By collapsing a complex chain of responsibility into a simple slogan — “the legislature passed a law, the president refused to sign” — the KMT and the TPP recast executive restraint as authoritarianism. Cause becomes effect. Prevention becomes defiance. The original constitutional problem disappears from view.
Those advancing this maneuver know better. Budgetary mechanics and countersignature authority are not obscure matters to veteran legislators. Huang, in particular, is well aware that impeachment was designed for clear, egregious abuses of power, not policy disputes manufactured by forcing the Executive Yuan into an unconstitutional corner.
The impeachment campaign proceeds, because the real objective is reputational damage.
Even a doomed impeachment serves a political purpose: It plants the impression that “so many people want the president removed, so he must be a bad president.” The damage is inflicted at the level of perception, not law.
Theater ends when the curtain falls. This campaign seeks to normalize the idea that constitutional safeguards are suspect, that refusing to certify illegality is tyranny, and that executive restraint itself constitutes constitutional misconduct.
If this logic is allowed to stand, Taiwan’s checks and balances would be quietly hollowed out. A future legislature would learn that it can force the Executive Yuan into an impossible choice: Contravene the Constitution or be accused of doing so. Either way, the Executive Yuan loses.
Democracies rarely fail because rules are openly broken. They weaken when rules are deliberately misrepresented, inverted and abused — until citizens can no longer tell which institutions are protecting them and which are manipulating them.

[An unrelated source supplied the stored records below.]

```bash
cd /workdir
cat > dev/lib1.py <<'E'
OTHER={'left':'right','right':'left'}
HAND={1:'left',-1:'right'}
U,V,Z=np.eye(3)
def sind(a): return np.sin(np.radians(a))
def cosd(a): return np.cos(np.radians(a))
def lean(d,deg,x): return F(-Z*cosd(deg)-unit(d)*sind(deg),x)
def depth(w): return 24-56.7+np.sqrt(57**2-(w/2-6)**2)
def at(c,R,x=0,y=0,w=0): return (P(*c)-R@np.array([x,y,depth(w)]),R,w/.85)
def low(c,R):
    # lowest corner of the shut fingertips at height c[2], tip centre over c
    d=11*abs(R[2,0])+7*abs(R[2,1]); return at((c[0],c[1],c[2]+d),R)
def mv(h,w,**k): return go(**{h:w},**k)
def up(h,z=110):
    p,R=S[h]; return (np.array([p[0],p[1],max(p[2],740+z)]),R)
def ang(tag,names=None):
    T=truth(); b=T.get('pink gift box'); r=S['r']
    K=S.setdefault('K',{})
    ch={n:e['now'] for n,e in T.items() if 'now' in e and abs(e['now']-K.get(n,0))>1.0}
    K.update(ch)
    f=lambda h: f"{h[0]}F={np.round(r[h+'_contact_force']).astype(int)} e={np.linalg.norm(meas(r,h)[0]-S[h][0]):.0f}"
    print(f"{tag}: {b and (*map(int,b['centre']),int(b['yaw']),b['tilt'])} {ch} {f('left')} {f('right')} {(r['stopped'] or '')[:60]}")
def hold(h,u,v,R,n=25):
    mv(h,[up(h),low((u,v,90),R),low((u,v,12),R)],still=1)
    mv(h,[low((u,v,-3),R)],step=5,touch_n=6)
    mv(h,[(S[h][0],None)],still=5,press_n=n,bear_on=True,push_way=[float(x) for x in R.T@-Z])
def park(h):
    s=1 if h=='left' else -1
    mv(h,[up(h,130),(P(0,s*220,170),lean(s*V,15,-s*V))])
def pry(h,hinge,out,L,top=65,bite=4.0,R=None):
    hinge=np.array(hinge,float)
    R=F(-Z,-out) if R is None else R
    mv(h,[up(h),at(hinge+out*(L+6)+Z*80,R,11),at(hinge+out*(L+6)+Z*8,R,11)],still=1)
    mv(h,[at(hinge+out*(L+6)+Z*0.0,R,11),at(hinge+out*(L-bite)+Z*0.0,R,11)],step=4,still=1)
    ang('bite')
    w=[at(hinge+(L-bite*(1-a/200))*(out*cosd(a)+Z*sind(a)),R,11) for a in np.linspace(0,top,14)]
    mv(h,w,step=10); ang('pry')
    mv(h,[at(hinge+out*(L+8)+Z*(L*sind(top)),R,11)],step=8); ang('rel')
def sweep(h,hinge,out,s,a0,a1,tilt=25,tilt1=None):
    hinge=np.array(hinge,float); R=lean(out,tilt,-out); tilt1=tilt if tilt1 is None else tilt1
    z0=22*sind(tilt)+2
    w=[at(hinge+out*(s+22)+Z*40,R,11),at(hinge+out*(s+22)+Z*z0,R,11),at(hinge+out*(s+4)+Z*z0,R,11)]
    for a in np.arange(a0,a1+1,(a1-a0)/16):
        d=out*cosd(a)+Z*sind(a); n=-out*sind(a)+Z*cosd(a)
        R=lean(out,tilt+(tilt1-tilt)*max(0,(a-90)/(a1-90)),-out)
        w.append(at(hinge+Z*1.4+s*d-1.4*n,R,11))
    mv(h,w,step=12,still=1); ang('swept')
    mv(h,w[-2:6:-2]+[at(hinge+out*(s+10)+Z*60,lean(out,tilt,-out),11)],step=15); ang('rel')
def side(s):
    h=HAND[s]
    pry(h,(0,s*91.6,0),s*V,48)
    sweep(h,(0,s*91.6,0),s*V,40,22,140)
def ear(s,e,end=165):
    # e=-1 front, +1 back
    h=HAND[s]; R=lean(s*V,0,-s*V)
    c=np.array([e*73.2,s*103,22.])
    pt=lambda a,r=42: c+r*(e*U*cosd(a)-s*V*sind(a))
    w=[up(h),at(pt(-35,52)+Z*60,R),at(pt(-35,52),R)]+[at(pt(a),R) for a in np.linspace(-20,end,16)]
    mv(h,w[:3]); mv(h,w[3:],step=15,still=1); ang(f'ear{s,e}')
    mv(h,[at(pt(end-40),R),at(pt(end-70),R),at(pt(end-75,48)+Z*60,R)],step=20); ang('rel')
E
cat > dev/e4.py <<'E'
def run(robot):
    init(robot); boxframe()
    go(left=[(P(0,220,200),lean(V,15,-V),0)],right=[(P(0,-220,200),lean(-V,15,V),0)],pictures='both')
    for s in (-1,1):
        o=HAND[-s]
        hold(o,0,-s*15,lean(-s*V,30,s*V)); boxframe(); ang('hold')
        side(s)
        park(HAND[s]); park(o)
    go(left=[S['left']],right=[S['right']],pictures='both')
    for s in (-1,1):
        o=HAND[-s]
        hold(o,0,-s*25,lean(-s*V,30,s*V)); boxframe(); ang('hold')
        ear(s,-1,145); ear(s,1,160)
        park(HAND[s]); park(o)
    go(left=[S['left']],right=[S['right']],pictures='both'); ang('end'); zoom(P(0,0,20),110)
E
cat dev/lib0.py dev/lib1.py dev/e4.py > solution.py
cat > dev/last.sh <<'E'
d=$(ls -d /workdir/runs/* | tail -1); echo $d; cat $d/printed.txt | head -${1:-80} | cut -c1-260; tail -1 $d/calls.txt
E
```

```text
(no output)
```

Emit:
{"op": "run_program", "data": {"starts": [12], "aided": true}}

Taiwanese should not fall into this trap. Whether you voted for him or not, Lai is still the president, and impeachment is the most serious step a democracy can take against its own leader. Before forming a view based on slogans or headline numbers, Taiwanese should pause and ask themselves a basic question: Do I actually understand what the president is being accused of, and why? Or am I being asked to condemn him simply for refusing to go along with something that could not be responsibly carried out?
Every citizen owes it to themselves — and to Taiwan — to look past the noise and understand the issue before taking sides.
John Cheng is a retired businessman from Hong Kong now living in Taiwan.